In our present Healthcare payment system, pre-paid first-dollar benefit health plans masquerade as insurance products. What we call health insurance is more accurately called healthcare “insulation” due to the way it mitigates consumer pressure on prices and creates artificial demand at the same time. This distortion and misuse of insurance has lead to a situation where insurance premiums have become a surrogate for health care prices, as opposed to prices being related to the true cost of rendering care directly.
Here is the irony: It is these same high premiums that keep costs high because it is the tool that finances the entire third-party payment system! Dr. Stan Lee, orthopedist at Lucent Spine, says: “The price discrepancy between the charge master (billed charges) and the insurance discounted price is artificial. The insurers have created this gap and compel consumers to buy into their networks in order to obtain the ‘discounts.’ “
It is kind of like a mob boss that tells the business owner what to charge his customers, limits competition and then takes the profit off the top! But in the case of healthcare, it is all very legal; sanctioned, encouraged and even financed in part by the government.
To be fair, physicians & healthcare provider in general have to take some of the blame here too. The upward inflation spiral caused by the cycle of raising reasonable and customary charges leading to increasing reimbursements by payers has also contributed to the price points we see now.
So what will it take to get out of this cycle and move away from these cartel-like networks we’ve allowed to spring up? Let’s break this down to see how it all works and why it is important to move in a different direction.
Here is an illustrative, but true story of my cardiology bill.
I had a high deductible plan with an HSA (health savings account) at the time of my visit to the cardiologist, following an ER visit the day before for some atypical chest symptoms. I had a thorough evaluation including about 30 minutes with the cardiologist, an EKG, Echo, and a stress cardiolite nuclear scan. My total bill was just shy of $1,900. After the EoB cycled through and the “allowable charges” were discounted the bill came down to $1,310. Not too bad. So, once I received my EoB with final amount owed, I called the cardiologist’s office and asked them if the offered any cash discounts for high-deductible or uninsured patient. The response was “yes, if you pay half then we pay half”. I asked her to clarify and basically if I paid 50% then they wrote off or zeroed out the remainder.
So basically my $1,900 bill turned into $655. Presto! The real cost of care!
My cardiology bill is perfect illustration of the role that the CPT /third-party payment system has had on price inflation and how disconnected the billed charges are from the true cost of rendering care.
This is why moving away from, not toward, more third-party paid care is the solution.
Focusing on “coverage” rather than a cost-effective primary care model, is what has got us into this mess in the first place. Trying to make coverage “affordable” by using someone else’s money to subsidize it creates an illusion of affordability. It also kicks the reform can further down the road for someone else to deal with while enriching the Government-Medical industrial complex that stands to benefit from maintaining the status quo.
So how do we get to price transparency and restore financial sanity to the Healthcare market? Here are some paradigms that will need to be accepted and acted upon in order to get there.
1. Believe in the sovereignty and good judgment of the individual patient to seek care as they see fit at a transparent price, known in advance in most cases, and in the absence of insurance network constraints.
2. Understand that quality medical care starts with an unencumbered Doctor-Patient relationship.
3. Acknowledge that a doctor serves their patient’s needs better if they work directly for the patient, and not within the constraints, mandates or barriers of a provider contract with a third party.
4. Realize that only by creating free-agents of both physicians and patients will we bring together the stakeholders for a meaningful exchange of value, thus substantially lowering medical costs in the outpatient arena.
5. Acknowledge that the main driver of health care costs in the outpatient arena is not malpractice costs, but rather expensive third party prepaid policies that utilize “first dollar” benefits for virtually any physician interaction, regardless of how minor.

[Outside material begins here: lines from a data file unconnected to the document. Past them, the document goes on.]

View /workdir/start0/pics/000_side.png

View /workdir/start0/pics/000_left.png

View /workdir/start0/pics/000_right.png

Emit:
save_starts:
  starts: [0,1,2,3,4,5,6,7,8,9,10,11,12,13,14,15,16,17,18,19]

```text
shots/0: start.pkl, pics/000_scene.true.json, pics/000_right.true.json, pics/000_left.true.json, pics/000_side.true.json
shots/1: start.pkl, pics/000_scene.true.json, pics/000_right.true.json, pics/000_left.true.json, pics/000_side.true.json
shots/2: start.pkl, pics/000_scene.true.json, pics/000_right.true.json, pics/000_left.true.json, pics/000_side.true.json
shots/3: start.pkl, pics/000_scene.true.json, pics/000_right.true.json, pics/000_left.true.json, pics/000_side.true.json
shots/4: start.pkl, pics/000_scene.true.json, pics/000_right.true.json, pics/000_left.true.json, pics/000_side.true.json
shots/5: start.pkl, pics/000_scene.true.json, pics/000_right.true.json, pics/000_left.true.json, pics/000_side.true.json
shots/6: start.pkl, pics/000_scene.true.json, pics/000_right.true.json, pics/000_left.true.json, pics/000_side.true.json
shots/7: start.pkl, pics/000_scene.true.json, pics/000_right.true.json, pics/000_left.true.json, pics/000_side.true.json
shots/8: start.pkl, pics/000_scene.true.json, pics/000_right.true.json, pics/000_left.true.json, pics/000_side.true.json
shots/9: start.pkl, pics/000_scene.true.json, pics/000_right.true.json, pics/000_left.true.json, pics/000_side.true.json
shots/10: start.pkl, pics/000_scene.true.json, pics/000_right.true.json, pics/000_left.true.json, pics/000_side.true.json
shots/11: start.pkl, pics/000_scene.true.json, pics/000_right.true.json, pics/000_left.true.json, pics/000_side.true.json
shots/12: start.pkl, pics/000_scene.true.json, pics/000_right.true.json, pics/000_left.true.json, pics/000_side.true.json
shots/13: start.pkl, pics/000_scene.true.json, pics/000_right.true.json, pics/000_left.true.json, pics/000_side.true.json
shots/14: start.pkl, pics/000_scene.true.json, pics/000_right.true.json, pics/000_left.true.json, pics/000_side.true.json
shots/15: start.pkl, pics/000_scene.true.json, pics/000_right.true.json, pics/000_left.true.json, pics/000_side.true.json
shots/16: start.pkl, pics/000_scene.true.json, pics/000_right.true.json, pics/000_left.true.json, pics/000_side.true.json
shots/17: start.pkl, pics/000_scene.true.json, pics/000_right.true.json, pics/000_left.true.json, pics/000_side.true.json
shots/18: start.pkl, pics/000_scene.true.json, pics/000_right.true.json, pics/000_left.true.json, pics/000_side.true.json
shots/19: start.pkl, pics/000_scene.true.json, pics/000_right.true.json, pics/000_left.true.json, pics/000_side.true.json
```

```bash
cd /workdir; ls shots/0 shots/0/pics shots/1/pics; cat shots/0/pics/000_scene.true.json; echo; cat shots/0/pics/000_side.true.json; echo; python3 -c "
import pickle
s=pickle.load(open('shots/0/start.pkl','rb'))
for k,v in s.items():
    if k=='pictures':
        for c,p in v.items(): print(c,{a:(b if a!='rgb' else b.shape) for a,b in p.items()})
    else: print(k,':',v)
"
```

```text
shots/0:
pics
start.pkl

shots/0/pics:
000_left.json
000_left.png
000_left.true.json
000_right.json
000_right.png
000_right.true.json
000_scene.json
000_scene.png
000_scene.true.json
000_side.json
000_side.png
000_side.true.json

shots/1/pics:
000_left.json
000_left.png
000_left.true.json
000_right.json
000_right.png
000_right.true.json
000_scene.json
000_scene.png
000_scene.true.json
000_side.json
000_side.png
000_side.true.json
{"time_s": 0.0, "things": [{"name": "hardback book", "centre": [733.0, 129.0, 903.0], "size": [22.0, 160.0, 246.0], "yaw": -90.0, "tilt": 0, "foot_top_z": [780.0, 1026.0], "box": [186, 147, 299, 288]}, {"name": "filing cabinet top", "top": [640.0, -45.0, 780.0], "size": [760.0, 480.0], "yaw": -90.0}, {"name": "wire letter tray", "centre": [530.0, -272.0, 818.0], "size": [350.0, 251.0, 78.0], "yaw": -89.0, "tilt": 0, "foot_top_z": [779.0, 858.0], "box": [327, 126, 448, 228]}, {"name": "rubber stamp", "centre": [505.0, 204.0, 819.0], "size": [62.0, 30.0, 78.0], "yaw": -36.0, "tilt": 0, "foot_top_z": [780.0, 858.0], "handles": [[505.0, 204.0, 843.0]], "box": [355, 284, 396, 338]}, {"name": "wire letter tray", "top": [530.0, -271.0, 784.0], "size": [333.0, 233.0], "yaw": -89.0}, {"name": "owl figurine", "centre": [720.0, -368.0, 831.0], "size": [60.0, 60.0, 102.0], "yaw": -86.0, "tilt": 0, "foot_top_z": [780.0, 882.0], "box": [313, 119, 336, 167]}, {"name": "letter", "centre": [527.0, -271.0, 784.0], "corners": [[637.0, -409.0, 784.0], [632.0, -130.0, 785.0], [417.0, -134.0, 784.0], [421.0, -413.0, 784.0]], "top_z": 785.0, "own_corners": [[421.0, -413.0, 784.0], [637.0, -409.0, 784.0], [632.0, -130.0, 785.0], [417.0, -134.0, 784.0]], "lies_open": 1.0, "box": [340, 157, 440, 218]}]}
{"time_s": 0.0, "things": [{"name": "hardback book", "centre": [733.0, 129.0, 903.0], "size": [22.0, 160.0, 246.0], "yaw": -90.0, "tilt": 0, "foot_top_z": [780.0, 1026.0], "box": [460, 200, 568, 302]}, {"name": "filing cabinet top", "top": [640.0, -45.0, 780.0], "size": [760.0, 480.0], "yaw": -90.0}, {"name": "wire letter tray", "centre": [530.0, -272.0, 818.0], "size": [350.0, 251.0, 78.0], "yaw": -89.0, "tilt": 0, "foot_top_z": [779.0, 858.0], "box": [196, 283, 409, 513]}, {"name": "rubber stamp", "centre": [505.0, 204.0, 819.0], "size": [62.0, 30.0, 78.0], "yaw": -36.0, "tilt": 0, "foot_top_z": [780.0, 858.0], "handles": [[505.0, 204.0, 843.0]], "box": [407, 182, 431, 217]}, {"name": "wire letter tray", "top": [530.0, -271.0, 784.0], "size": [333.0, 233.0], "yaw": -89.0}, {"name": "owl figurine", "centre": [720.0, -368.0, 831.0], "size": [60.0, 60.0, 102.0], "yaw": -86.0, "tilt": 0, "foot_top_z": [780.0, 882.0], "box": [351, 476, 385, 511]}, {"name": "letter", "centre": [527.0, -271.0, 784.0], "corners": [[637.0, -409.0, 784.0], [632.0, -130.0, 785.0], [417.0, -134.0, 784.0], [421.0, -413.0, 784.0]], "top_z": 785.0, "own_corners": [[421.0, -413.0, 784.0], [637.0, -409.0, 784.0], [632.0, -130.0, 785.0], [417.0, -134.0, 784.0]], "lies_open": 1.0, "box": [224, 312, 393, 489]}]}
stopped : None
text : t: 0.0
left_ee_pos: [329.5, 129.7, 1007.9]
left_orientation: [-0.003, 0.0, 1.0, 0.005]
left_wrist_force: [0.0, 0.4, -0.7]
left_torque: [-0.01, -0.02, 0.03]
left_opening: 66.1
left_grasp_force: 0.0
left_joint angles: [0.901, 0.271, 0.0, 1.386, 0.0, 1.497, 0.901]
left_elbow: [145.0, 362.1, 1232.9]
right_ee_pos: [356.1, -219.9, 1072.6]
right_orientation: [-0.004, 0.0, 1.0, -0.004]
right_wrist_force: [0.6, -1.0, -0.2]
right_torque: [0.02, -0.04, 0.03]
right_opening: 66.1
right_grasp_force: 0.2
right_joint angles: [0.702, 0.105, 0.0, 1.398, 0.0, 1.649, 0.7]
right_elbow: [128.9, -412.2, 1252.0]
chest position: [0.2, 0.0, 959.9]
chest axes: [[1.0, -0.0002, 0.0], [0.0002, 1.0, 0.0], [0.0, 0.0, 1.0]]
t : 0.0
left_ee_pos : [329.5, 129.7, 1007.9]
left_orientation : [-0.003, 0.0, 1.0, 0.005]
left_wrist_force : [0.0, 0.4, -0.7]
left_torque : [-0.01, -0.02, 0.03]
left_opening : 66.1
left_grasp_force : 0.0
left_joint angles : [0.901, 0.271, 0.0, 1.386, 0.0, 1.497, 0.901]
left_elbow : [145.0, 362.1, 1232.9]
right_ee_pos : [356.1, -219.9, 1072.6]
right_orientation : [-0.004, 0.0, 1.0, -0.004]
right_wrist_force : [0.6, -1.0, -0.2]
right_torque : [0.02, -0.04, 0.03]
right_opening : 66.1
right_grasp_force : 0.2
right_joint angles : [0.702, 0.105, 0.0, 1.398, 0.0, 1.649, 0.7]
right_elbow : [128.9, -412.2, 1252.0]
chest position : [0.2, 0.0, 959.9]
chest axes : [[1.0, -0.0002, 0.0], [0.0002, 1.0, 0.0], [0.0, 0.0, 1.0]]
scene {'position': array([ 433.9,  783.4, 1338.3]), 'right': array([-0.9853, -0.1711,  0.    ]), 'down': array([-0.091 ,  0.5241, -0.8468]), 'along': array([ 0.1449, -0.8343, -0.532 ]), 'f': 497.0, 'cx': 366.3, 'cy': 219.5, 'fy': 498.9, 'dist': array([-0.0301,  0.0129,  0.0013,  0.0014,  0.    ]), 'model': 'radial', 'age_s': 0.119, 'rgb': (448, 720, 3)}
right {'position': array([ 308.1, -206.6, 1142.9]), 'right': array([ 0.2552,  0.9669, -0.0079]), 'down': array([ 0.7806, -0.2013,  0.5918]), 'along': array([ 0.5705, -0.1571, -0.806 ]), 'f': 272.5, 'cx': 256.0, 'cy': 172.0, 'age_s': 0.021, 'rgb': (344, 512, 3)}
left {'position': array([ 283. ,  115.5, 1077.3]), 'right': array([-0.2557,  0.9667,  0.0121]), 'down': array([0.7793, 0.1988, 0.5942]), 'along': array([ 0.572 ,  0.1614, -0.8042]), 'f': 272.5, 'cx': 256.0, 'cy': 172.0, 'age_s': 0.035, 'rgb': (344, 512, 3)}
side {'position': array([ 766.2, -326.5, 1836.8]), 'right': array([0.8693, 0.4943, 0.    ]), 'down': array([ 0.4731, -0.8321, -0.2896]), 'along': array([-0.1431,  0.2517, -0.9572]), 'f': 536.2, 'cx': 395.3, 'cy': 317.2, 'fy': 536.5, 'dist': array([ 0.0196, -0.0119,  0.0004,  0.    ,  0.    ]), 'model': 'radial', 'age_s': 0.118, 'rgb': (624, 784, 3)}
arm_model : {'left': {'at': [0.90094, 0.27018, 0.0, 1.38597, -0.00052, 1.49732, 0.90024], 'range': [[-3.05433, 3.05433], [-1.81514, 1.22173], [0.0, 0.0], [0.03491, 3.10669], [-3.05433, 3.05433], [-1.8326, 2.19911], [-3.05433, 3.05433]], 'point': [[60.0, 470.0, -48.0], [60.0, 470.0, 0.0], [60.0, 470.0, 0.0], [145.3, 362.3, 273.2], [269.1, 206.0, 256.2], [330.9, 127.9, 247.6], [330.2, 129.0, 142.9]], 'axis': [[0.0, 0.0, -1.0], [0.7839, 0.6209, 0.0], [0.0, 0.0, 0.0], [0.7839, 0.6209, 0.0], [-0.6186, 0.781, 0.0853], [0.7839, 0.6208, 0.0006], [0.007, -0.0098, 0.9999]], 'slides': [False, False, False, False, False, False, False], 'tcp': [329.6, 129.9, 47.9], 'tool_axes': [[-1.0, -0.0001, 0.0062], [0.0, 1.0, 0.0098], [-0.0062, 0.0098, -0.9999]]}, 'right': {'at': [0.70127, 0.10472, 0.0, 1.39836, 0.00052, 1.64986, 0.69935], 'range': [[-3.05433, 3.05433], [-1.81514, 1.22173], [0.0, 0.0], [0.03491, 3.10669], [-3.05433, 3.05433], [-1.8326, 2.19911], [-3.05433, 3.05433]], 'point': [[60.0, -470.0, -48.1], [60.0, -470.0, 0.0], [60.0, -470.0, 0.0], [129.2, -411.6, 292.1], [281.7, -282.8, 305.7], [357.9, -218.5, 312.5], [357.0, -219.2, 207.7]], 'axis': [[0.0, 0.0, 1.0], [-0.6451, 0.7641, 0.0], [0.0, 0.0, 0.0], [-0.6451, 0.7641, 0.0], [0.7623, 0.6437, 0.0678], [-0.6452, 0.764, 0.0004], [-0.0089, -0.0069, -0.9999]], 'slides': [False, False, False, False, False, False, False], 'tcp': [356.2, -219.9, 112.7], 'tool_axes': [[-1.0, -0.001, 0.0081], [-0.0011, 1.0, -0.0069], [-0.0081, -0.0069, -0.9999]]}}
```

6. Realize that to gain control of spiraling medical costs in the U.S, that health plan “coverage” needs to become a true “insurance” policy such that it only insures unexpected losses that we otherwise couldn’t afford on our own.
7. Embrace the concept that health insurance works best when it is portable, personal, private and not linked to employment, nor zoned by networks. This approach would allow insurance policies to be tailored to individual needs, cut down on the number of uninsured due to job changes and other life events, thus obviating the need for expensive COBRA coverage.
8. Understand that the true costs of medical care is much lower than that reflected by the cost of a co-pay based health insurance policies offered in the workplace today.
9. Embrace the economic realization that only by creating free agent of physicians and patients will the economic forces of supply and demand exert their desired effect, thus determining the fair market value of routine medical services.
10. Empower the idea that better informed consumers make better patients and unrestricted patients make better consumers.
These are not cerebral concepts or mental constructs. Medical care is being delivered within the framework described above all over this country in small pockets of free-markets from coast to coast. Buyers and sellers are coming together without profit-seeking middlemen or government coercion; with no price controls or mandates. The effect of transacting business in an upfront, transparent manner like most other industries has resulted in a deflationary effect of healthcare prices and marked improvements in access and efficiency.